This is another attempt to create multiple threads to handle raid5 stripes.
This time I use workqueue.
raid5 handles request (especially write) in stripe unit. A stripe is page size
aligned/long and acrosses all disks. Writing to any disk sector, raid5 runs a
state machine for the corresponding stripe, which includes reading some disks
of the stripe, calculating parity, and writing some disks of the stripe. The
state machine is running in raid5d thread currently. Since there is only one
thread, it doesn't scale well for high speed storage. An obvious solution is
multi-threading.
To get better performance, we have some requirements:
a. locality. stripe corresponding to request submitted from one cpu is better
handled in thread in local cpu or local node. local cpu is preferred but some
times could be a bottleneck, for example, parity calculation is too heavy.
local node running has wide adaptability.
b. configurablity. Different setup of raid5 array might need diffent
configuration. Especially the thread number. More threads don't always mean
better performance because of lock contentions.
My original implementation is creating some kernel threads. There are
interfaces to control which cpu's stripe each thread should handle. And
userspace can set affinity of the threads. This provides biggest flexibility
and configurability. But it's hard to use and apparently a new thread pool
implementation is disfavor.
Recent workqueue improvement is quite promising. unbound workqueue will be
bound to numa node. If WQ_SYSFS is set in workqueue, there are sysfs option to
do affinity setting. For example, we can only include one HT sibling in
affinity. Since work is non-reentrant by default, and we can control running
thread number by limiting dispatched work_struct number.

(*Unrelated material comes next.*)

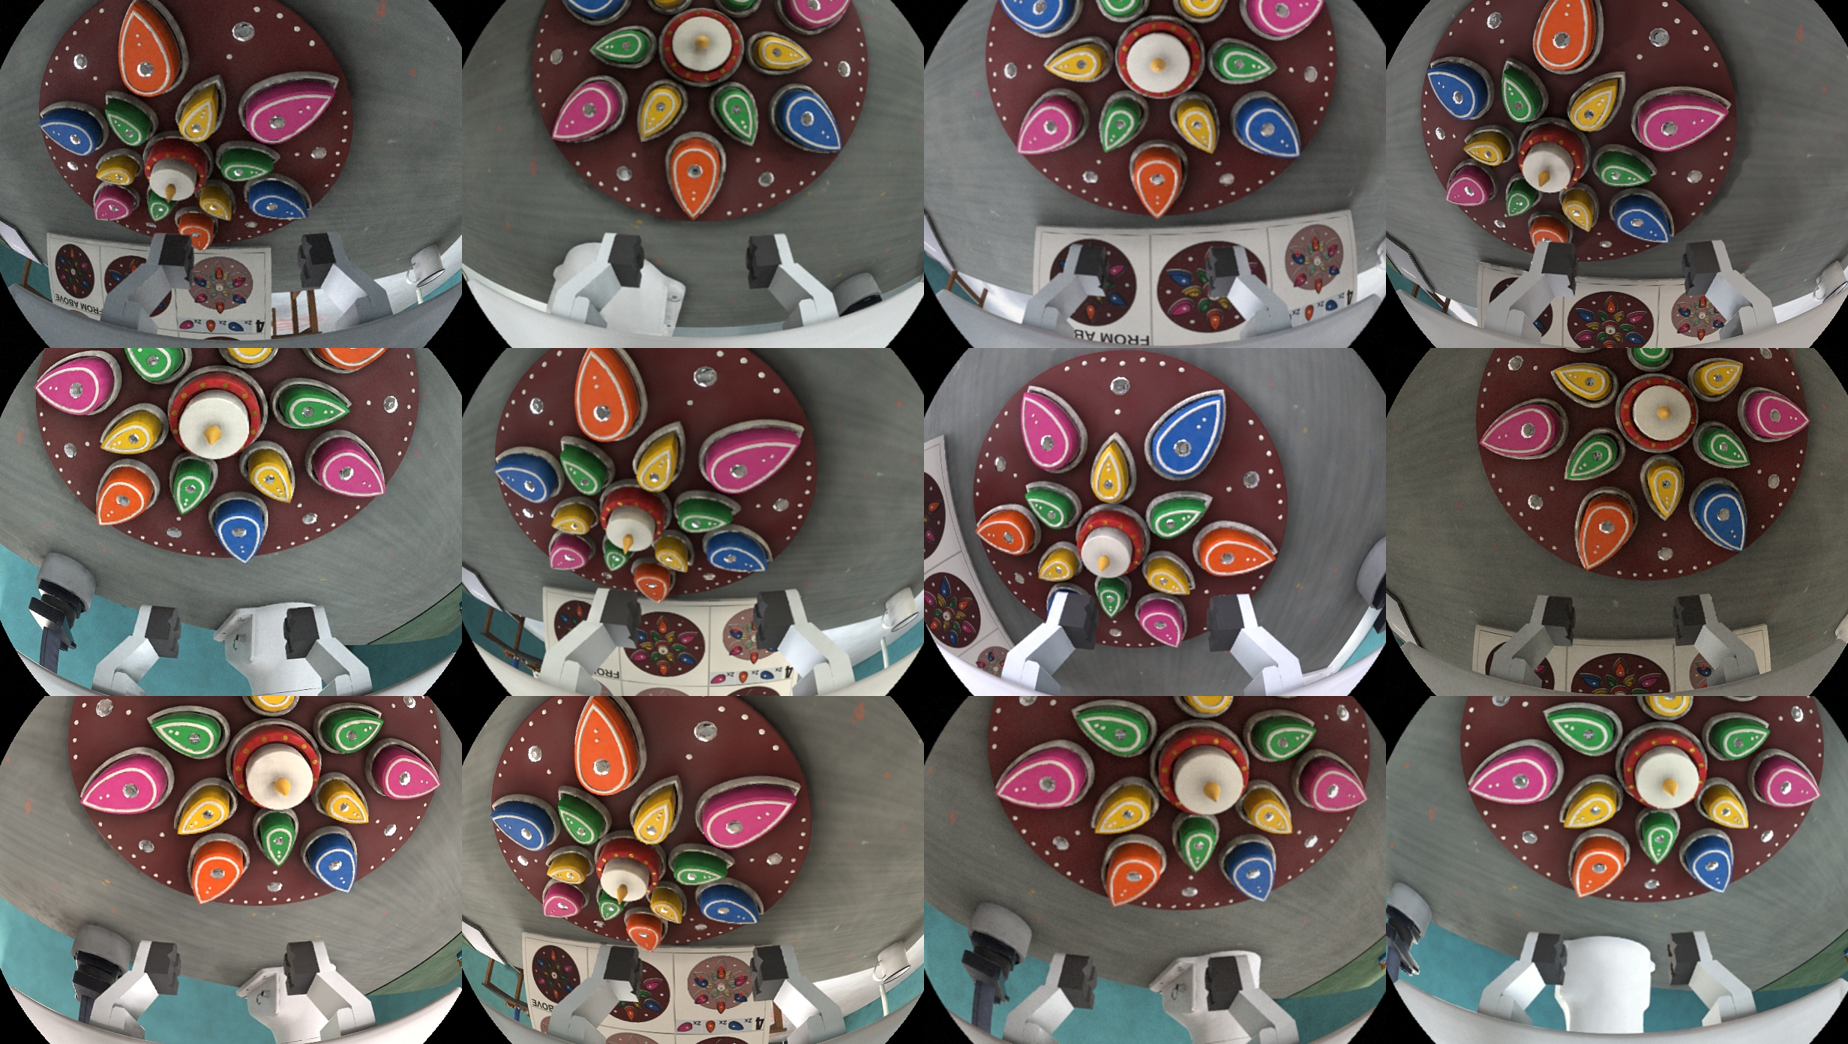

In this patch, I created several stripe worker group. A group is a numa node.
stripes from cpus of one node will be added to a group list. Workqueue thread
of one node will only handle stripes of worker group of the node. In this way,
stripe handling has numa node locality. And as I said, we can control thread
number by limiting dispatched work_struct number.
This implementation can't do very fine grained configuration. But the numa
binding is most popular usage model, should be enough for most workloads.
Signed-off-by: Shaohua Li <[email protected]>
---
drivers/md/raid5.c | 198 ++++++++++++++++++++++++++++++++++++++++++++++++-----
drivers/md/raid5.h | 15 ++++
2 files changed, 198 insertions(+), 15 deletions(-)
Index: linux/drivers/md/raid5.c
===================================================================
--- linux.orig/drivers/md/raid5.c 2013-07-29 16:53:47.492071532 +0800
+++ linux/drivers/md/raid5.c 2013-07-30 09:43:55.859080206 +0800
@@ -53,6 +53,7 @@
#include <linux/cpu.h>
#include <linux/slab.h>
#include <linux/ratelimit.h>
+#include <linux/nodemask.h>
#include <trace/events/block.h>
#include "md.h"
@@ -60,6 +61,10 @@
#include "raid0.h"
#include "bitmap.h"
+#define cpu_to_group(cpu) cpu_to_node(cpu)
+#define ANY_GROUP NUMA_NO_NODE
+
+static struct workqueue_struct *raid5_wq;
/*
* Stripe cache
*/
@@ -200,6 +205,23 @@ static int stripe_operations_active(stru
test_bit(STRIPE_COMPUTE_RUN, &sh->state);
}
+static void raid5_wakeup_stripe_thread(struct stripe_head *sh)
+{
+ struct r5conf *conf = sh->raid_conf;
+ struct r5worker_group *group;
+ int i;
+
+ if (conf->worker_cnt_per_group == 0) {
+ md_wakeup_thread(conf->mddev->thread);
+ return;
+ }
+
+ group = conf->worker_groups + cpu_to_group(sh->cpu);
+
+ for (i = 0; i < conf->worker_cnt_per_group; i++)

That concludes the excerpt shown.